The episode includes two vignettes. In the first, Elaina is given a bouquet of flowers and asked to bring them into a city. There she learns that the flowers drive all non-witches mad so the field can feed off them. Then she leaves. In the second, Elaina finds a boy looking to magically show scenes of happiness to a servant girl that works in his house, and whom he is enamored with. Elaina eats lunch and leaves.
This is the first episode of the show that has separate stories in it, and it’s also the first episode that feels like a misstep. After the first two episodes, where we establish Elaina as a powerful, slightly arrogant, but ultimately caring person, we get two stories in which she’s almost completely passive and doesn’t do anything to help anyone. Let’s break it down.
In the first episode, we learn about these cursed flowers.

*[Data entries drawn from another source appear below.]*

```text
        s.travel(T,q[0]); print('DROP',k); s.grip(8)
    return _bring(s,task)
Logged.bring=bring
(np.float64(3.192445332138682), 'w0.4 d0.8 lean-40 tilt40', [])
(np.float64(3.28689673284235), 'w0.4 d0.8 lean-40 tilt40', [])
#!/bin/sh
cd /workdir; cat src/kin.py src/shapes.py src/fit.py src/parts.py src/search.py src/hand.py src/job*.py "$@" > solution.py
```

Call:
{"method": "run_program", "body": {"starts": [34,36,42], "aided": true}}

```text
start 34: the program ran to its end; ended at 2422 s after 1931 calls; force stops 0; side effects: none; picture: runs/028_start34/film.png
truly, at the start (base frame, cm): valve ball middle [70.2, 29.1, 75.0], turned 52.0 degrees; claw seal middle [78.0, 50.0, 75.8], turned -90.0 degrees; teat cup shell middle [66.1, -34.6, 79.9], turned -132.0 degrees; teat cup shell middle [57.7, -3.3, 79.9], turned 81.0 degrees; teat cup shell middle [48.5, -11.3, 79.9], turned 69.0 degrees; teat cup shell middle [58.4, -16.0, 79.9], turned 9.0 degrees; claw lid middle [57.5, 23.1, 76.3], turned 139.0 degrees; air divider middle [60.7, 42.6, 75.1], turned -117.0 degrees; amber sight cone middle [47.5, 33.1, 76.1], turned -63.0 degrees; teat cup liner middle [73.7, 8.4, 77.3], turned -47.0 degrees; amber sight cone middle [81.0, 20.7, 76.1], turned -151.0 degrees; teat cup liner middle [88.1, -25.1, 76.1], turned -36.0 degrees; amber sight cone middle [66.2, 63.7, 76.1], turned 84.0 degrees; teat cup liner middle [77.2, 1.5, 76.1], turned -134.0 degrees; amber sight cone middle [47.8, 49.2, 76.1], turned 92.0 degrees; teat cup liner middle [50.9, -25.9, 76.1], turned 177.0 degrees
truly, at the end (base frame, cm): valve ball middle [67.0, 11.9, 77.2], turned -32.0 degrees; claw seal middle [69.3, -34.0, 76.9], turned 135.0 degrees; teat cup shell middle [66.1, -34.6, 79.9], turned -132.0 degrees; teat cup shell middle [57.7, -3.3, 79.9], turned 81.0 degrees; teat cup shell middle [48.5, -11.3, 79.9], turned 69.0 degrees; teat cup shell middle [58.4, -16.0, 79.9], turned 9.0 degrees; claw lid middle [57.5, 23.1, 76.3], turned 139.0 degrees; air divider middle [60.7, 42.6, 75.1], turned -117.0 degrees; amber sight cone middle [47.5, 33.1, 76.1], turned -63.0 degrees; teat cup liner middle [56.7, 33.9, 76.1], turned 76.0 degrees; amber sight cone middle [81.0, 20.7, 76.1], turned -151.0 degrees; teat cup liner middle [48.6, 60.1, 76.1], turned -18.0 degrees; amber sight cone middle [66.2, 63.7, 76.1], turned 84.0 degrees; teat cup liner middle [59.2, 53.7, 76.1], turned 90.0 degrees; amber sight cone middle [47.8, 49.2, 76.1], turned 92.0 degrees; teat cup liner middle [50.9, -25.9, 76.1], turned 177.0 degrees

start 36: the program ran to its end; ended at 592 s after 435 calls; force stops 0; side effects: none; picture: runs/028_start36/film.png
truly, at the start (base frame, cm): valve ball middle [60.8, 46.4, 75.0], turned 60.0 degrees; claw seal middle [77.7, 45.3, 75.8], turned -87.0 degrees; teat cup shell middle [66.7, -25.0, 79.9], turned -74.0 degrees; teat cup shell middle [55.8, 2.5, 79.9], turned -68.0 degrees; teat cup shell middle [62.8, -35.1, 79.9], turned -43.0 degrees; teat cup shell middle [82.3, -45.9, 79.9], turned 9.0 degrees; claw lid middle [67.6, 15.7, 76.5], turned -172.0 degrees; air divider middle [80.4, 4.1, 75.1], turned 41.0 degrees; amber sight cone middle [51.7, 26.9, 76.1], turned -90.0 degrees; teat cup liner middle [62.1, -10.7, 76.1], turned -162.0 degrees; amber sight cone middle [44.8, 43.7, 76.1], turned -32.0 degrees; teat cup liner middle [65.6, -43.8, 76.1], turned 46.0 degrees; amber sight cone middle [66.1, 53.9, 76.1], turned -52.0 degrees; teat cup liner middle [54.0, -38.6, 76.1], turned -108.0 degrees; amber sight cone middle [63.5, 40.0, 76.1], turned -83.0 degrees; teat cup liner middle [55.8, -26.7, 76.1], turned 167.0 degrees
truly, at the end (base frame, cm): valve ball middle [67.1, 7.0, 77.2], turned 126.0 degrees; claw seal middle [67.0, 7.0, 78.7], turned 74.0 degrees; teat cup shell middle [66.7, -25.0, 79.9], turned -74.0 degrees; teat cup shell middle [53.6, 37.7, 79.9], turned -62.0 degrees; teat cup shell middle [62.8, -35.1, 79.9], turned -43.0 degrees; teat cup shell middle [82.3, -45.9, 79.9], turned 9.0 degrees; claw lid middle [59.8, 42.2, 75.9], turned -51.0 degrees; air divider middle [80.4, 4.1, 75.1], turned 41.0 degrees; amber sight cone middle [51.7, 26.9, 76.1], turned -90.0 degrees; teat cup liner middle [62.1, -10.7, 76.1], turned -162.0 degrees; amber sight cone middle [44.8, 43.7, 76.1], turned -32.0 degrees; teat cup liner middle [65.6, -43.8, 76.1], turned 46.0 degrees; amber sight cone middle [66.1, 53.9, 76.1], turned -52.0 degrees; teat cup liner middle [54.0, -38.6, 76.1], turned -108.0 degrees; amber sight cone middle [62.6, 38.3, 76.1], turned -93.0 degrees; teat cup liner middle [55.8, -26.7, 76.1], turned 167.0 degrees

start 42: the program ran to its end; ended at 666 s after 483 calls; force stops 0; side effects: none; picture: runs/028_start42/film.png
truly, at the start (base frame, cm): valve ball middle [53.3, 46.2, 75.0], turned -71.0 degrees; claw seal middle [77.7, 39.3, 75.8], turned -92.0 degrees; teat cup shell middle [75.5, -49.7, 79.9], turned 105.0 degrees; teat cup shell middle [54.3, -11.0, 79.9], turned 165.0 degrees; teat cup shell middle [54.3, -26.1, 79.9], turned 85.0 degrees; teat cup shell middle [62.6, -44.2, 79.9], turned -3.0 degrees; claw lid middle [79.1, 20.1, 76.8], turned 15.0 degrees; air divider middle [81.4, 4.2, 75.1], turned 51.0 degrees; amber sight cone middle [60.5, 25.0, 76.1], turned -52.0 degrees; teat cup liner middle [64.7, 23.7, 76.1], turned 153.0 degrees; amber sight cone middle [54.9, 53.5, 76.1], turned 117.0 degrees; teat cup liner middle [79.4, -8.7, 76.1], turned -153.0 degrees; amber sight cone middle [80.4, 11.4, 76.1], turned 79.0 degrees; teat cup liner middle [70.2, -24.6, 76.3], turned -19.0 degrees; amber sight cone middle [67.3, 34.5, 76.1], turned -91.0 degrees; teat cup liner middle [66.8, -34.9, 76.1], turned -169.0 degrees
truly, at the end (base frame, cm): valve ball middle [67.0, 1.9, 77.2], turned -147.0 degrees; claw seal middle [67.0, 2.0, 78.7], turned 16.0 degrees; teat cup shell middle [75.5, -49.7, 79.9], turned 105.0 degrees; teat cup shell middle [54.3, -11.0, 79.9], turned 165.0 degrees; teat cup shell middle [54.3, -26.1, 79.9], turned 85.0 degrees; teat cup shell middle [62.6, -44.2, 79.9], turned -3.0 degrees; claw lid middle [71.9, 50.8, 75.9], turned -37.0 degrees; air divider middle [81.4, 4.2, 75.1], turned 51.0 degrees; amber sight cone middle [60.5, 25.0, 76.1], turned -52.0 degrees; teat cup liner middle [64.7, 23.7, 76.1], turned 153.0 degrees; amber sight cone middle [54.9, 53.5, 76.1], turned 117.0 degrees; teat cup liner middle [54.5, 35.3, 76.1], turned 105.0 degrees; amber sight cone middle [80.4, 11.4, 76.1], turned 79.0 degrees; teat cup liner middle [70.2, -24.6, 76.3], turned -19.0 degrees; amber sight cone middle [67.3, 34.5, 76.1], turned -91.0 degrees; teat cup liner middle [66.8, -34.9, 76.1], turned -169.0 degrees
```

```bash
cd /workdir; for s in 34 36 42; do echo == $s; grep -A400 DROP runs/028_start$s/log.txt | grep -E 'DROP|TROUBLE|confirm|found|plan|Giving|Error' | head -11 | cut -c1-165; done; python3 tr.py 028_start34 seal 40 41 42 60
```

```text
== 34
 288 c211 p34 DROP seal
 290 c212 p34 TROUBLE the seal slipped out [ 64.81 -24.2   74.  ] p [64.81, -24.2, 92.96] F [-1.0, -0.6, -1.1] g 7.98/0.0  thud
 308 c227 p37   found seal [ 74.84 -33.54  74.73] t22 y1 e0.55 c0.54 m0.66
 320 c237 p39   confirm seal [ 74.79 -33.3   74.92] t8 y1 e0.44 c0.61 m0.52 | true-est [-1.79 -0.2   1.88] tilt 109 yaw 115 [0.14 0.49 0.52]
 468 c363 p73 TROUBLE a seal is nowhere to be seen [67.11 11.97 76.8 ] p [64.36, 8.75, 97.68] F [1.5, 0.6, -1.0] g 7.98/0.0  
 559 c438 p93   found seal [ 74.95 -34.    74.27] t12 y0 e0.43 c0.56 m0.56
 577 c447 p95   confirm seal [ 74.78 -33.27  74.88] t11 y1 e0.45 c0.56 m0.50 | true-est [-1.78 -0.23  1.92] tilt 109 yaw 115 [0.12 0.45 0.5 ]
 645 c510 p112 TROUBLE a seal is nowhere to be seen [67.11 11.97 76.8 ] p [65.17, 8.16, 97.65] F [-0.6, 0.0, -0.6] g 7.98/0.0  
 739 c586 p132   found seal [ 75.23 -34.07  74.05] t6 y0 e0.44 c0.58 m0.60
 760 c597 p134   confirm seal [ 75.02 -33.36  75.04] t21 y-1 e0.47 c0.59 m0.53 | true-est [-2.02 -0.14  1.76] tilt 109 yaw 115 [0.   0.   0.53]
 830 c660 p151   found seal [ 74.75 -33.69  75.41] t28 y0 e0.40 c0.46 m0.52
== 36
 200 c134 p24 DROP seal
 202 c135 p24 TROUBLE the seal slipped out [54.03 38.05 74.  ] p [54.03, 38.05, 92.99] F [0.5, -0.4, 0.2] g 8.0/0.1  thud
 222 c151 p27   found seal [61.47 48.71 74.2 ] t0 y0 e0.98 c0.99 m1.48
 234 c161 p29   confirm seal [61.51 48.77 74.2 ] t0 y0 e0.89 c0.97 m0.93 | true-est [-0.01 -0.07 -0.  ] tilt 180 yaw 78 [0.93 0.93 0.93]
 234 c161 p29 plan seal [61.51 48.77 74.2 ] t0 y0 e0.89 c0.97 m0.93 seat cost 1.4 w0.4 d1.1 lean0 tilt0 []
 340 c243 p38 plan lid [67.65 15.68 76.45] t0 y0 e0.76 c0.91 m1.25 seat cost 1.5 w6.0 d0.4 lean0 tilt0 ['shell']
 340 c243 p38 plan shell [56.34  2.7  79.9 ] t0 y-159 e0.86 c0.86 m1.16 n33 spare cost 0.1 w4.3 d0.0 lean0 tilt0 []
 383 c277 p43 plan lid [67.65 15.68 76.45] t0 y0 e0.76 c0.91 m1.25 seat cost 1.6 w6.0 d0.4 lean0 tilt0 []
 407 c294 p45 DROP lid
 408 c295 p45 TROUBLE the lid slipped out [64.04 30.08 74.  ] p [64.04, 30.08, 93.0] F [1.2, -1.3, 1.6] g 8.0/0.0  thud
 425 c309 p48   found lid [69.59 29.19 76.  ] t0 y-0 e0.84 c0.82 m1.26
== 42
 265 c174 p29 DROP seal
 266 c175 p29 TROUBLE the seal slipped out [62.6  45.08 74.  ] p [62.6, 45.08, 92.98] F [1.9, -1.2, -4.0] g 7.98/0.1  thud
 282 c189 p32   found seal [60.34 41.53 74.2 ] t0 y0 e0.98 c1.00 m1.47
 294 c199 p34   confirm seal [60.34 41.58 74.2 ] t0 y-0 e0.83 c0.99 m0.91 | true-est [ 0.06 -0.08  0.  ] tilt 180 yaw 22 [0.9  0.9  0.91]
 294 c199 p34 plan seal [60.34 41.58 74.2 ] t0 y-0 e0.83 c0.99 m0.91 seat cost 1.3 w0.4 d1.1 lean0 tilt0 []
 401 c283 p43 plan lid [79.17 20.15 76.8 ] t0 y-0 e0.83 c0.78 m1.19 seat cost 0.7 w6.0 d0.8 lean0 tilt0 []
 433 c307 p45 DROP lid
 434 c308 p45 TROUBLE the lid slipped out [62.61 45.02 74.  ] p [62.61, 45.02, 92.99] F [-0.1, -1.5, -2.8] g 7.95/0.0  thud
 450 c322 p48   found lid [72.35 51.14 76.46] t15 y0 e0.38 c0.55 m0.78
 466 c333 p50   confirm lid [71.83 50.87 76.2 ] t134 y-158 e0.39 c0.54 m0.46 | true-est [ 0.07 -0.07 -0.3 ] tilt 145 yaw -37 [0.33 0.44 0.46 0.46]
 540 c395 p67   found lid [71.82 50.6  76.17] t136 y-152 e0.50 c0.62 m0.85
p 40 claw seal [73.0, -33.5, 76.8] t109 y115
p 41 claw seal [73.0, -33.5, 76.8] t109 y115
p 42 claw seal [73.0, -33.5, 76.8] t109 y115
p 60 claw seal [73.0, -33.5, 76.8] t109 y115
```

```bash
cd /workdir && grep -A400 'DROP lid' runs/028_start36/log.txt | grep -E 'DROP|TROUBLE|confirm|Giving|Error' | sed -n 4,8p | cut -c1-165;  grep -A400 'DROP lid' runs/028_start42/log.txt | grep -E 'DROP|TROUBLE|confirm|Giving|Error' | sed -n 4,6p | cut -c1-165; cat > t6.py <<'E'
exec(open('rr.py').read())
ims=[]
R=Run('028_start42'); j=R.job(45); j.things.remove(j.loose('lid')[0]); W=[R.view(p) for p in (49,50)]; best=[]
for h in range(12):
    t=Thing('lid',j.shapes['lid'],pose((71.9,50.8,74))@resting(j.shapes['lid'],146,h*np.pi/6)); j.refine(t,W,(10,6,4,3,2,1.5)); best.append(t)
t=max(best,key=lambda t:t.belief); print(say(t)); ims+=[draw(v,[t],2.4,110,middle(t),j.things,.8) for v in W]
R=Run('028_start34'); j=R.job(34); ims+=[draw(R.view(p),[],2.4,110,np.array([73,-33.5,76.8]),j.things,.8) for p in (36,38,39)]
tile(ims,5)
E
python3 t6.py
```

The flowers use people as nutrients, and their scent magically draws people to the field to be eaten. Nearby, there is this kingdom that has to deal with this constantly, to the point they have border guards with gasmasks and dedicated crematoriums for the flowers.
The tone of the episode is one of tragic inevitability. Elaina met a woman that gave her some flowers, upon seeing the cloth they’re wrapped in a local guard goes to find his lost sister, and in the end Elaina visits the field again to watch him die.
The final scene of the episode, as Elaina flies off to a new adventure, is of dozens more victims marching slowly but purposefully towards the town, all bearing flowers, as if to say ‘this has been going on a long time and will continue forever.’
OK, but like… why? The kingdom has figured out gas masks and fire – just go burn the stupid fields down! Or if normal humans would still be overpowered by the flowers, witches are stated to explicitly be immune from the flowers’ effects – just pay her (or literally any other witch) some money to burn the flower fields! Why is this still a problem?
The second part of the episode is a little more nuanced (probably because it has the majority of the runtime). We meet Emil, a boy who is bottling happiness to make his home’s servant girl feel better.
Elaina know of a similar story, in which a wizard goes to find beautiful landscapes for his sick wife.
In a conveniently foreshadowy way, she can’t remember the ending. Upon meeting Nino and Emil’s father, the situation becomes a bit more clear.
Maximum Creep Businessman here is proud of his ‘investment’, is hospitable towards Elaina, but also turns an appraising eye on her, leading to some really effective uncomfortable moments.
Then everyone has lunch, and there’s a pointless gag(?) about how they feed Elaina way more food than she asks for.
At some point, Nino breaks something, is screamed at, Elaina has a moment of barely contained anger at the situation…
…before merely repairing the item, giving Emil a brief pep talk, and then leaving while remembering that in the story, the ending was that the wife, feeling overwhelmed by all the nice places she’d never visit, used a knife to do something bad (to herself or to her husband is never specified). We end with a moral:
OK, but like… what was the point of all that? The merchant was really effectively set up to be an unlikeable person. Emil had this whole moment where he feels inadequate about his inability to perform better magic.
We have a scene where Nino is shown the joyful scenes by Emil and then begins crying, overcome by the sights of happy people who aren’t, y’know, slaves that get beaten for the slightest failing.
And through it all, Elaina… eats dinner and leaves. She doesn’t help Nino or berate the merchant – slavery is almost certainly legal in this world, so she probably feels like she can’t do anything, so, ugh, fine. But when she finally remembers the tragic ending to the story, she doesn’t turn around and explain to Emil that his misguided attempts to help Nino might be hurting her. She just leaves, and says she never wants to come back to find out what happened. Besides this making Elaina seem like a jerk, it makes me ask – why did we bother characterizing any of the people in this episode?
Overall, I get the feeling that the show has suddenly turned into Magical Kino’s Journey – This Time She’s a Witch. And while that was somewhat apparent from the show’s Episode 1 setup, what doesn’t make as much sense is why Elaina is being the kind of passive observer that Kino largely was. There was nothing before now to make me think that witches had some code of non-interference, or that Elaina would be quite this cold-hearted (Episode 2, in fact, had her doing the opposite of both of those things). I mean, the training and instruction of witches is apparently a function of government (see the novice and apprentice exams, explained in detail in Episode 2), so presumably they are seen as providing some benefit to society. At the very least, we’ve seen that witches will take payment for their work (see Elaina’s teacher), and Elaina’s gotta eat, right? So go nuke that field and get paid! Help a kid because you’re wiser and better read than he is, and his naiveté will get him or his loved one hurt. Or at the very least, if you want to tell a tragic story about evil plants, make it one where magic wouldn’t instantly solve the problem. Because, y’know, your world has magic and your main character is a powerful magic user.
The show is, at least, still very lovely to look at; this is some high quality work.
I just hope it finds something more interesting and engaging to show off with that quality in the future.